Security and privacy controls
I also added:
- optional encrypted storage at rest using Web Crypto
- passphrase unlock mode
- session-only key mode
- app-level lock and inactivity auto-lock
- ephemeral consultations
- retention-based cleanup and destructive deletion workflows
Again, this does not magically make it enterprise-ready. But it moves the experiment closer to the actual questions people ask once local data is involved.
Structured handoff
The biggest change in response to integration feedback was adding client-side FHIR export and optional browser-side delivery to a configured endpoint.
That does not solve the full EHR integration problem. Not even close.
But it does move the handoff from “here is some transcript text” to “here is a structured document Bundle with a Composition and related resources.”
That felt like an important step, because one of the takeaways from the feedback was that a local-first tool only starts to become interesting when it can hand something structured to the next system.
What I think this experiment shows
I do not think this project proves that browser-based medical scribes are ready for real deployment.
But I do think it shows something interesting:
you can now build a surprisingly capable local-first scribe workflow in the browser
Not a complete one.
Not a clinically safe one.
Not a production-ready one.
But enough to make the idea concrete.
And once the idea is concrete, the discussion gets better.
Instead of vaguely asking whether local-first healthcare AI is possible, you can point at something working and ask better questions:
- what would make this auditable enough?
- what would make this secure enough?
- what kind of structured handoff would actually fit workflow?
- where should trust sit?
- which parts belong in the browser, and which parts do not?

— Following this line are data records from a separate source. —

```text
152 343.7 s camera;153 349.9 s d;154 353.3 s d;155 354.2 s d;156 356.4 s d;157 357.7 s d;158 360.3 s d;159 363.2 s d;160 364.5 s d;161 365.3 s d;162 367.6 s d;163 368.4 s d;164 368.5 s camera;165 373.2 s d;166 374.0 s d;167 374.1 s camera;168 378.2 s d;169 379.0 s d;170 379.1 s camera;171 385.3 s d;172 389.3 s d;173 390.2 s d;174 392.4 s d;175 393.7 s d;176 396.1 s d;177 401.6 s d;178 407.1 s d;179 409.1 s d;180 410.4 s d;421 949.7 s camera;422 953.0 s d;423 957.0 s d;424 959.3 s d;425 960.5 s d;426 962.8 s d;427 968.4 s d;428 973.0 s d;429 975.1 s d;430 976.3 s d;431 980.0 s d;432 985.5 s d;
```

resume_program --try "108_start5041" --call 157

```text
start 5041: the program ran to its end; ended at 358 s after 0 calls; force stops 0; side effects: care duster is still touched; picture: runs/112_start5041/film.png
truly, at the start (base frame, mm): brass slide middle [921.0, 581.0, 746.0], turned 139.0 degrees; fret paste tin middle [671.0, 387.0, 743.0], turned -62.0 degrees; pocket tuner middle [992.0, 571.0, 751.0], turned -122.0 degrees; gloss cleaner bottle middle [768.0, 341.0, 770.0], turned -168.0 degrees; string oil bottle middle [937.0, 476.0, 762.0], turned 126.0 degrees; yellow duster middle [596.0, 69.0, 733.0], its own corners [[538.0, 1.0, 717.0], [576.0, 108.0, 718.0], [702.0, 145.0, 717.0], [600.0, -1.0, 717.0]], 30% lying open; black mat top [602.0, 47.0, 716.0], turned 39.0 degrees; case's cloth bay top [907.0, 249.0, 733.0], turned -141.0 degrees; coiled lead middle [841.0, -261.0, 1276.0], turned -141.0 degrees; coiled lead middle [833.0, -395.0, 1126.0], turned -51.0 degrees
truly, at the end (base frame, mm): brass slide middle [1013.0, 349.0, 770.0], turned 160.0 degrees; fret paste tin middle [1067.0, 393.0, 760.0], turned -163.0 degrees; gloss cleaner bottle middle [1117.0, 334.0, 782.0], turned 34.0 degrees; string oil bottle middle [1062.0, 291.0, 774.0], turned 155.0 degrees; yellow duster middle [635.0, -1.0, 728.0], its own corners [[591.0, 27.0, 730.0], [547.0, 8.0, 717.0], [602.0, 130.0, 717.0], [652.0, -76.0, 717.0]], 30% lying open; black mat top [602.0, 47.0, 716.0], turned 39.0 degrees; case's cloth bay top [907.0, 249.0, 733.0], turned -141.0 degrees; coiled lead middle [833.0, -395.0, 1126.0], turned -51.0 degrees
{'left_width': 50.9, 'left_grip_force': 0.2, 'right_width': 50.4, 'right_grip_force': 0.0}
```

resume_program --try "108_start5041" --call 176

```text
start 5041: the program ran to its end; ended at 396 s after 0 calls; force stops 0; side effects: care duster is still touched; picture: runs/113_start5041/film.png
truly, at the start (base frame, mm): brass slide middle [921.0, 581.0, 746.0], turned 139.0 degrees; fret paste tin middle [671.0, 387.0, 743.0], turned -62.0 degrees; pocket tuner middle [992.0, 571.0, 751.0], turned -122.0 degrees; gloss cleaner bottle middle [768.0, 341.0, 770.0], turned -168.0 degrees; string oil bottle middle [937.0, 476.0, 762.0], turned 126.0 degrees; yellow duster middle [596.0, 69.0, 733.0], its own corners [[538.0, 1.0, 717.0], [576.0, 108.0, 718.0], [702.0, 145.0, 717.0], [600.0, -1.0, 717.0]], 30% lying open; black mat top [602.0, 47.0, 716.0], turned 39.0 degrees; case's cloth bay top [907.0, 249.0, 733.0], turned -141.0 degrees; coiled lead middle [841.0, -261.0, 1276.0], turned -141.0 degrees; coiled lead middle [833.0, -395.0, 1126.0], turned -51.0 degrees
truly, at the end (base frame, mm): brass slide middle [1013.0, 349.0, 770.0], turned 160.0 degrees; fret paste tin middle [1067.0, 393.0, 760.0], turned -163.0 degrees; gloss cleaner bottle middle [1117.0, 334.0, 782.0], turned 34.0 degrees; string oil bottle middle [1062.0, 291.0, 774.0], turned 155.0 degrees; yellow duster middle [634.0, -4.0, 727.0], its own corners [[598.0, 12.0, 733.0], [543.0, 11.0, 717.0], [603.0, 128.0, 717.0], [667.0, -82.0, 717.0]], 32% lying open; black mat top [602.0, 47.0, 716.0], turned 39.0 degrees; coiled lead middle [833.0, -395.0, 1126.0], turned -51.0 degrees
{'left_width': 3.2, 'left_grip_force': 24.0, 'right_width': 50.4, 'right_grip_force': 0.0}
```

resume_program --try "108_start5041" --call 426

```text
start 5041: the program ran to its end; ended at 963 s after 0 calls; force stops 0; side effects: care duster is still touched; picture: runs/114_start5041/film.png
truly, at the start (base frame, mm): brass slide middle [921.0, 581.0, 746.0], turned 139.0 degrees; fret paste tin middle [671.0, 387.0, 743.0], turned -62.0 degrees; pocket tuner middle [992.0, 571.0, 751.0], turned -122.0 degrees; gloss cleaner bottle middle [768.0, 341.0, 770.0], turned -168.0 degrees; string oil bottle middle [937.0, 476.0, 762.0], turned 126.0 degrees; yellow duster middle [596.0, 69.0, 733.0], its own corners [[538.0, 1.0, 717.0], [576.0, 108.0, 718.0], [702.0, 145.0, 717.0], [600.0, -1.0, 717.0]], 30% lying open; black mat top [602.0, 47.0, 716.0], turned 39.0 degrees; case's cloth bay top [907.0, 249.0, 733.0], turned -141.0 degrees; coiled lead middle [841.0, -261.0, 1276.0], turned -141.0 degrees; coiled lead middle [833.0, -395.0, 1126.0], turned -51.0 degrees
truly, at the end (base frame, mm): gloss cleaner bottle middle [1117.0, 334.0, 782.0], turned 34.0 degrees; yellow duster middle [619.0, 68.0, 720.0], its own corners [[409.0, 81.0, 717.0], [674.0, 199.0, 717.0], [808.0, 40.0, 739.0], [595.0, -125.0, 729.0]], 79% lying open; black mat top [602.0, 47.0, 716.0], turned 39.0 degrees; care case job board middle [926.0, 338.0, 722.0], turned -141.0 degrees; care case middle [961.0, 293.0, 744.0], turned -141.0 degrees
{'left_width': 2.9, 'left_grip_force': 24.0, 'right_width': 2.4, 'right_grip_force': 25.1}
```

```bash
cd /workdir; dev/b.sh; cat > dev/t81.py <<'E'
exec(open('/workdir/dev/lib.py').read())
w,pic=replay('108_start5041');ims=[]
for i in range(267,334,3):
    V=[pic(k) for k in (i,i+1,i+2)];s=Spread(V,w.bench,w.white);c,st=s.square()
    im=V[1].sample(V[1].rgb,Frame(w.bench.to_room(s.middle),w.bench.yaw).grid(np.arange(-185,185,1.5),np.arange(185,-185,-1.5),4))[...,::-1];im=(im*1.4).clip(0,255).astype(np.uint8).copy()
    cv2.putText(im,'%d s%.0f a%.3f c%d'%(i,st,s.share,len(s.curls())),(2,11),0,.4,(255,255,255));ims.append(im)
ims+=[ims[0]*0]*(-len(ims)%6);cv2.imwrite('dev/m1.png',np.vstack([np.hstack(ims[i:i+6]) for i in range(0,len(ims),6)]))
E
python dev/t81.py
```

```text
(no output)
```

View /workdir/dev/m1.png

That is much more useful than vendor-style hype, and much more useful than treating the whole thing as impossible.
What I learned
The biggest lesson for me is that the interesting part is not the AI summary itself.
It is the combination of:
- capture
- review
- trust
- audit
- privacy
- structured handoff
That is the real product surface.
A tool like this is not just “speech recognition plus LLM output.” It lives or dies on workflow fit and confidence.
The other lesson is that browser capability is getting close enough that these experiments are worth doing now. The Chrome built-in AI ecosystem is still uneven and fiddly, but it is no longer science fiction to imagine local-first tools that do meaningful work without a project backend.
What it definitely is not
This is not a medical device.
It is not suitable for clinical use.
It is not production-ready.
It does not solve governance, compliance, or EHR integration.
It is an experiment.
But I think it is an experiment that points in a useful direction.
Not “look, I built the perfect AI scribe.”
More:
look, you could build these tools to live in the browser, keep data local by default, add review and auditability, and start handing off structured outputs.
That feels like a direction worth exploring.
If you want to look at the code
The repo is here:
https://github.com/hutchpd/AI-Medical-Scribe
If you work in health IT, clinical systems, browser AI, or local-first tooling, I’d be genuinely interested in whether this direction feels promising to you, and where you think the hard boundary really is.
Is it browser capability?
Is it audit and governance?
Is it review burden?
Or is it still the last mile into the EHR?